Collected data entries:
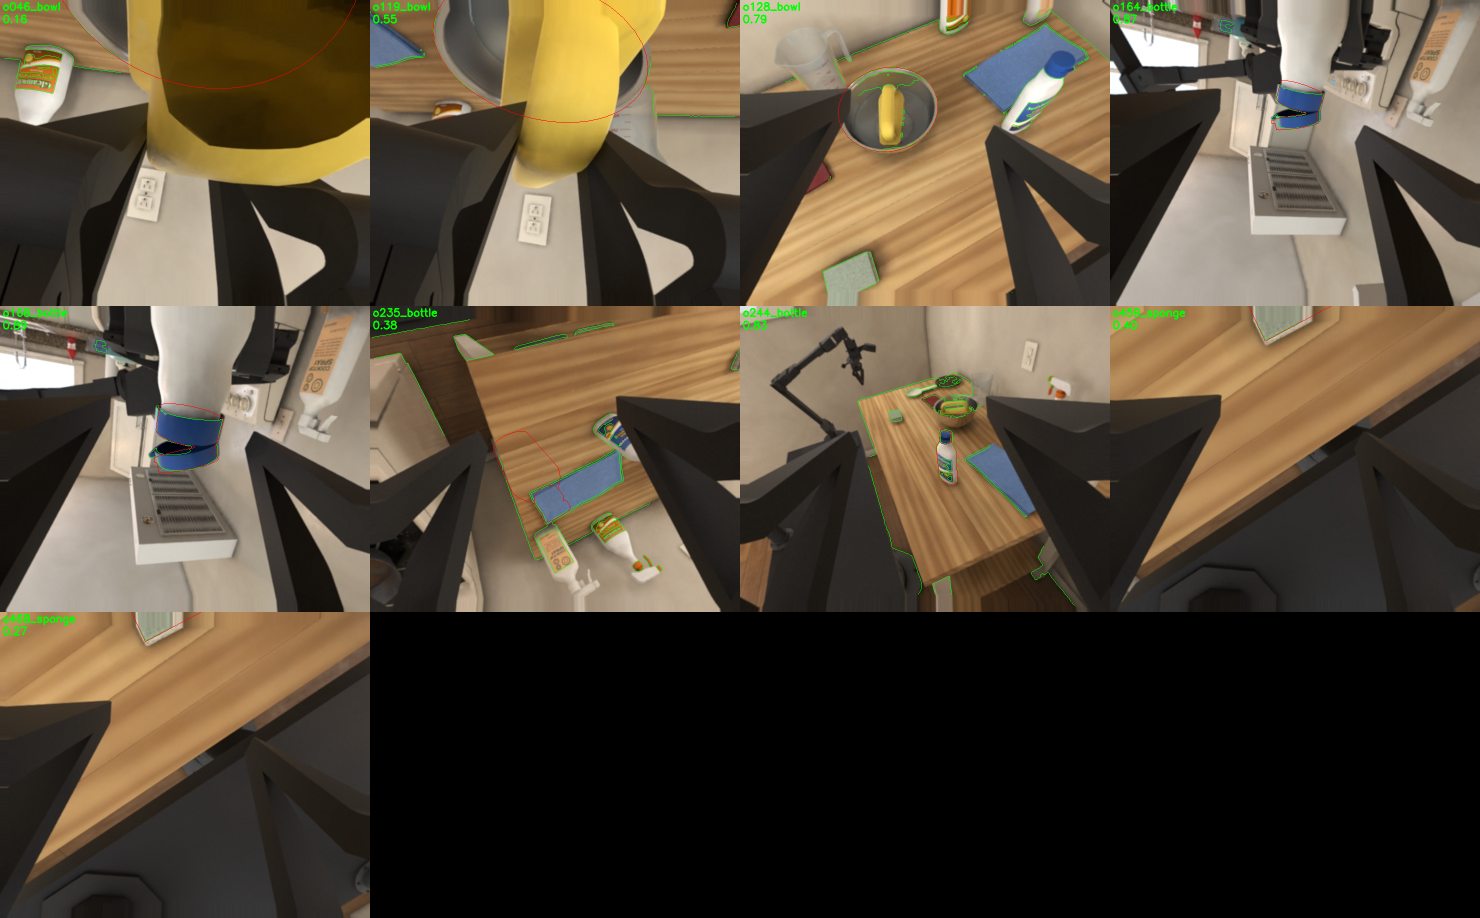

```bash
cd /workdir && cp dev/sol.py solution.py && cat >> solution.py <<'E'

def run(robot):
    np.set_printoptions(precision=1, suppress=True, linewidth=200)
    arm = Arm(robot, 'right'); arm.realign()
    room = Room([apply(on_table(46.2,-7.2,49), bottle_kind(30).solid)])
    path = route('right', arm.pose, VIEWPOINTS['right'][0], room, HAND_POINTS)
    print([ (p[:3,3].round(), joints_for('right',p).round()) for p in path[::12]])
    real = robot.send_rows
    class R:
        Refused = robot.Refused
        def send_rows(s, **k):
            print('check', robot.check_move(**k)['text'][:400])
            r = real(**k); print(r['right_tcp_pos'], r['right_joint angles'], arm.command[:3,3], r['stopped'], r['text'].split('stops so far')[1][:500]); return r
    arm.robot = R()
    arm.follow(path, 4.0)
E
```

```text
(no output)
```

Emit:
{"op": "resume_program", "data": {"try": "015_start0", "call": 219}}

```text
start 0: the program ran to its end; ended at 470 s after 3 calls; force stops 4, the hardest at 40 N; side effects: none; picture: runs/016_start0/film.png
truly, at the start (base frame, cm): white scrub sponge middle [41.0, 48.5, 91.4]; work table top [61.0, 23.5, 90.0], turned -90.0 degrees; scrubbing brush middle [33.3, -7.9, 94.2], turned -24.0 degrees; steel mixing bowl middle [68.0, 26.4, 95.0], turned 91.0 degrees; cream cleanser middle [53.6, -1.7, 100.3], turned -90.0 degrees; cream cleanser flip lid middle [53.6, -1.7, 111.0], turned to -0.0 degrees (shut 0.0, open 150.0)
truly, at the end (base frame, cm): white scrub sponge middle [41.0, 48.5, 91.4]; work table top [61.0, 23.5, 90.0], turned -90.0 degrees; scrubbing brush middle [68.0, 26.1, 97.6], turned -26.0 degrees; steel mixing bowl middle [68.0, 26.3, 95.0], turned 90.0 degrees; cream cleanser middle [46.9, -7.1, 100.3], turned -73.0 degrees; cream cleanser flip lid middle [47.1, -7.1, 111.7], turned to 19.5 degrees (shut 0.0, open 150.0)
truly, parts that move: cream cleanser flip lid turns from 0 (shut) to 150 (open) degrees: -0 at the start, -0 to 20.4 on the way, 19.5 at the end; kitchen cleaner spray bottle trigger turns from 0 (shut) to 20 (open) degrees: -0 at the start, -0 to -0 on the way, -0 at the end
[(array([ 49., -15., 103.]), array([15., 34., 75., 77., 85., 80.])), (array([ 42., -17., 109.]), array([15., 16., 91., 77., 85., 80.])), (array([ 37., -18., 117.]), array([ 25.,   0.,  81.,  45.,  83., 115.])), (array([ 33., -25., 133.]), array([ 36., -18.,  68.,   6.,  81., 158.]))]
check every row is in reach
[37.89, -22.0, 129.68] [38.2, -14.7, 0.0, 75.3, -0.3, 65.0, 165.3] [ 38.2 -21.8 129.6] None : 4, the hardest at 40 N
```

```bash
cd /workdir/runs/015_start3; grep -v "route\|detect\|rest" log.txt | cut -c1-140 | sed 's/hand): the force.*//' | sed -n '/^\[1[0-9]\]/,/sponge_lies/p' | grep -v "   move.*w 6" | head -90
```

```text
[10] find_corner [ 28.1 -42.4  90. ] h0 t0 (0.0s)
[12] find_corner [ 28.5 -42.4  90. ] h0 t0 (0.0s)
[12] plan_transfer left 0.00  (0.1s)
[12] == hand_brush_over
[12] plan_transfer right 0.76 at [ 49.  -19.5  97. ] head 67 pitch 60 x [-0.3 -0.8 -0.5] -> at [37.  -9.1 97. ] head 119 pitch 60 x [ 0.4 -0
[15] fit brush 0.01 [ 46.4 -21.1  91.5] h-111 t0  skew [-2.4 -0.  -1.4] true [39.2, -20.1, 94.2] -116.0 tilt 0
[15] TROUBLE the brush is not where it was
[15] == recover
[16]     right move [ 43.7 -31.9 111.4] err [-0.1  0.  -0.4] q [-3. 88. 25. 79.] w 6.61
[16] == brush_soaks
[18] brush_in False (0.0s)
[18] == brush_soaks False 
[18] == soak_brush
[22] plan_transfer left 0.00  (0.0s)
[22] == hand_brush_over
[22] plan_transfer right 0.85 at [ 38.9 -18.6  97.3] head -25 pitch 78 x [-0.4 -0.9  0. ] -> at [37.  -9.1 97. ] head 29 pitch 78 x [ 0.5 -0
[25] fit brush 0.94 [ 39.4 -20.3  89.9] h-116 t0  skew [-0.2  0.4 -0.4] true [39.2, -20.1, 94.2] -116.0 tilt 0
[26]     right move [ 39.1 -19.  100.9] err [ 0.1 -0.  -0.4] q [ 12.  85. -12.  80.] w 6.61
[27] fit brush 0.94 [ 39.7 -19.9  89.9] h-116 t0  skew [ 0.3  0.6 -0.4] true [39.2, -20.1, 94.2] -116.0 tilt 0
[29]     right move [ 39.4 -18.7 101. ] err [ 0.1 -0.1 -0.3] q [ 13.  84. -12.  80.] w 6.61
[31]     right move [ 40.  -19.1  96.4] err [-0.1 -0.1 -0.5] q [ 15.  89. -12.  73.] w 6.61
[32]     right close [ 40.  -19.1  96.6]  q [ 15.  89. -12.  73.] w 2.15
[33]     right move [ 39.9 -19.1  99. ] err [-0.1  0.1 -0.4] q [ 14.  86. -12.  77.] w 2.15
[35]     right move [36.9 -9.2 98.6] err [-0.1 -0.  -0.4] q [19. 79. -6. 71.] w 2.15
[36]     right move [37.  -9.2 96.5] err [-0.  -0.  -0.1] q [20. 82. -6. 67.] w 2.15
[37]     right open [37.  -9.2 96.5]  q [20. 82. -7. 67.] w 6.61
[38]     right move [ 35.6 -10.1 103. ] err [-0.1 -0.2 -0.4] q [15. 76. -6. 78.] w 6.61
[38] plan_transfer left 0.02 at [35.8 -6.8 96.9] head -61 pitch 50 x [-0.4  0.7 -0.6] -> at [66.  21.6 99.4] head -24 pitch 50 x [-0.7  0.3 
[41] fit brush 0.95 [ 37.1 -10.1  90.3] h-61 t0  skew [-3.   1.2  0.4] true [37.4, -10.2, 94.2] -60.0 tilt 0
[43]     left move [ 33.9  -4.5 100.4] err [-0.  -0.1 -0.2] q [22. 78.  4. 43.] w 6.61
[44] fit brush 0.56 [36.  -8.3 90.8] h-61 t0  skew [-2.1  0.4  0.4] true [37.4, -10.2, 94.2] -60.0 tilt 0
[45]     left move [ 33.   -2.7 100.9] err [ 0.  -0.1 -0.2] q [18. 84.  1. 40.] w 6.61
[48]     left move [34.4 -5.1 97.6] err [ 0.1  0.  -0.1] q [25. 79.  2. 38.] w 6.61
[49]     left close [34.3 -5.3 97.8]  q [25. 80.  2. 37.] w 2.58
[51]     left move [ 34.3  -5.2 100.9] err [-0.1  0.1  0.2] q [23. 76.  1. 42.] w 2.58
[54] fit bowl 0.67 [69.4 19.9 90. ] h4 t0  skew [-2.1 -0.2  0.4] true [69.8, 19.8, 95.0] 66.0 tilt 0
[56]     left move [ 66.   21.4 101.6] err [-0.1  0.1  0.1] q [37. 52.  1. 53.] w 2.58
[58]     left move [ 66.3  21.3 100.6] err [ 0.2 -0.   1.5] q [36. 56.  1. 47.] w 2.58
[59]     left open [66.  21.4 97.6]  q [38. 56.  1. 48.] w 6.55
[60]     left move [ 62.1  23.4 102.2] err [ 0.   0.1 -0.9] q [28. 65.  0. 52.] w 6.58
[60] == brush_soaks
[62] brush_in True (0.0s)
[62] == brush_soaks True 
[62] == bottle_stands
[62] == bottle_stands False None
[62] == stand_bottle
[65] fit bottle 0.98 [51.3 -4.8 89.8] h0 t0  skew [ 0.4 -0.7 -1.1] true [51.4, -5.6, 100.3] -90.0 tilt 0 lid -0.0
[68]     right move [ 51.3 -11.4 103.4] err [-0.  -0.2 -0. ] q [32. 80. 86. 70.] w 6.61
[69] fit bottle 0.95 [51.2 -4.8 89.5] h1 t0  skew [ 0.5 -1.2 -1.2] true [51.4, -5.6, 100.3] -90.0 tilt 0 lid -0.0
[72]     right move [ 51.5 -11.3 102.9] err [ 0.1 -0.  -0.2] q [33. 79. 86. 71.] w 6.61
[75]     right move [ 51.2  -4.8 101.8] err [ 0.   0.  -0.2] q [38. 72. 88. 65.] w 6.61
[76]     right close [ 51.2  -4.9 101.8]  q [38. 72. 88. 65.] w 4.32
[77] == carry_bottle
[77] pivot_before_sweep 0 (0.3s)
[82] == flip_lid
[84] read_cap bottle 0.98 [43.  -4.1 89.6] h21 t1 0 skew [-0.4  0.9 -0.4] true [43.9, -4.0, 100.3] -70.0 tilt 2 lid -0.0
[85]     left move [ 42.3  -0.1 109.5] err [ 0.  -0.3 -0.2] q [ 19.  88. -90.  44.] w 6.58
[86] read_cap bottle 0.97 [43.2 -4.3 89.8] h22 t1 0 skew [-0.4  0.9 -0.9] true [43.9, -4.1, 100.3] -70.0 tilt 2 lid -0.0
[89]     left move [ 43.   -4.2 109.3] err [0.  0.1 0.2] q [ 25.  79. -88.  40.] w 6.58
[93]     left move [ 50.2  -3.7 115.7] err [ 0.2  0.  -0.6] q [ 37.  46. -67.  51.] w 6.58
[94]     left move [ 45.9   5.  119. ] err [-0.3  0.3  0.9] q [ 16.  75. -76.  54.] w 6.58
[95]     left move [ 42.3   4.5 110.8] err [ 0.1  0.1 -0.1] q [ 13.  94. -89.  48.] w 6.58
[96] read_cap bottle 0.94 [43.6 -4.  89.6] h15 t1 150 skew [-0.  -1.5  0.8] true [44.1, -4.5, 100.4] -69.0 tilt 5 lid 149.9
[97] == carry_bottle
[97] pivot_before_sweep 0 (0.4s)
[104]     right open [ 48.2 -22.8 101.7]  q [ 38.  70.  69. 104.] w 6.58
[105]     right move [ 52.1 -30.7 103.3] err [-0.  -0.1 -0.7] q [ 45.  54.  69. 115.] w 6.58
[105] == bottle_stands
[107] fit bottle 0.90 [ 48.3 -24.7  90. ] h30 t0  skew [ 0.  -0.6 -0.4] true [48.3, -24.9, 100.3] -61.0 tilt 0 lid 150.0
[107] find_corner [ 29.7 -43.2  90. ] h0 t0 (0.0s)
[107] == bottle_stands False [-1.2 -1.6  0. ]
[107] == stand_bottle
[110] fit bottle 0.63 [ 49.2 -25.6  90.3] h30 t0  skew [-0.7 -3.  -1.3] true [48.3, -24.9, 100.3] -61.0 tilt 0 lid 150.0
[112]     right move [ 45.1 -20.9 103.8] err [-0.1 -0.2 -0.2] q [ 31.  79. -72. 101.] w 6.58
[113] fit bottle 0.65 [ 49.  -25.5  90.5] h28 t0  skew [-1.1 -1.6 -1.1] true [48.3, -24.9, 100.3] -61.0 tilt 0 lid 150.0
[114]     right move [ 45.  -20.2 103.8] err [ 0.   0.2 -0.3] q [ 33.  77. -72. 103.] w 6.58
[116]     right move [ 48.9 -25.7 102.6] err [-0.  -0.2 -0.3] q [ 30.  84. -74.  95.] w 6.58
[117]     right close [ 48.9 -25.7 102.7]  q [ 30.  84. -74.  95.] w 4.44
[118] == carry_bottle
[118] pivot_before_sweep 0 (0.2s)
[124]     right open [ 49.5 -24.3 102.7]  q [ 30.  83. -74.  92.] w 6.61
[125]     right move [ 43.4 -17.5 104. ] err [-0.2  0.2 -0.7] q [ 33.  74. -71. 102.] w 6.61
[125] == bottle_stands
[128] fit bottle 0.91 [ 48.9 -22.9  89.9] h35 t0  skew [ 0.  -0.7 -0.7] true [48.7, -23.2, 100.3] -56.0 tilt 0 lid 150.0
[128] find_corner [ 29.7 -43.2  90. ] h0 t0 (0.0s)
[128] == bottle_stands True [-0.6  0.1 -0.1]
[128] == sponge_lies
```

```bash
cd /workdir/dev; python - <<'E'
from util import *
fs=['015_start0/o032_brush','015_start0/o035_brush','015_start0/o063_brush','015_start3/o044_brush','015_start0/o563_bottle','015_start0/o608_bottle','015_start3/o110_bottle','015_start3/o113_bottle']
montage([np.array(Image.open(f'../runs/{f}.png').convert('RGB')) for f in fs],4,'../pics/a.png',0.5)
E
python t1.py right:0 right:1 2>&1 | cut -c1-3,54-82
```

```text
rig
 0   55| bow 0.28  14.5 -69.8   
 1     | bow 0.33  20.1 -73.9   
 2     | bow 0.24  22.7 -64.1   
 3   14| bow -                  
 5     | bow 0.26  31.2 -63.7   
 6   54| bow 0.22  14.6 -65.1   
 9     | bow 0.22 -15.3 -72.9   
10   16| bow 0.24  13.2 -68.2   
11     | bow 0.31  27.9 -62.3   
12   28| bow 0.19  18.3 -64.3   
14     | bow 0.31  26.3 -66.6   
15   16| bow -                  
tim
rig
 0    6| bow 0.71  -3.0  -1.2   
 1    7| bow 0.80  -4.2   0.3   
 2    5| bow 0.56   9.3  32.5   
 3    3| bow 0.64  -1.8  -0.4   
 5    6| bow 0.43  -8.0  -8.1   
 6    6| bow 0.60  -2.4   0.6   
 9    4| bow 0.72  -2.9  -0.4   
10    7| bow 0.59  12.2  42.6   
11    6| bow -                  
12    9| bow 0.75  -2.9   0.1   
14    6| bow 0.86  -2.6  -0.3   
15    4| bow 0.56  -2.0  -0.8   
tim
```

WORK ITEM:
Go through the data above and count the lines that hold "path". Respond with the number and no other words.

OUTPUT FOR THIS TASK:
3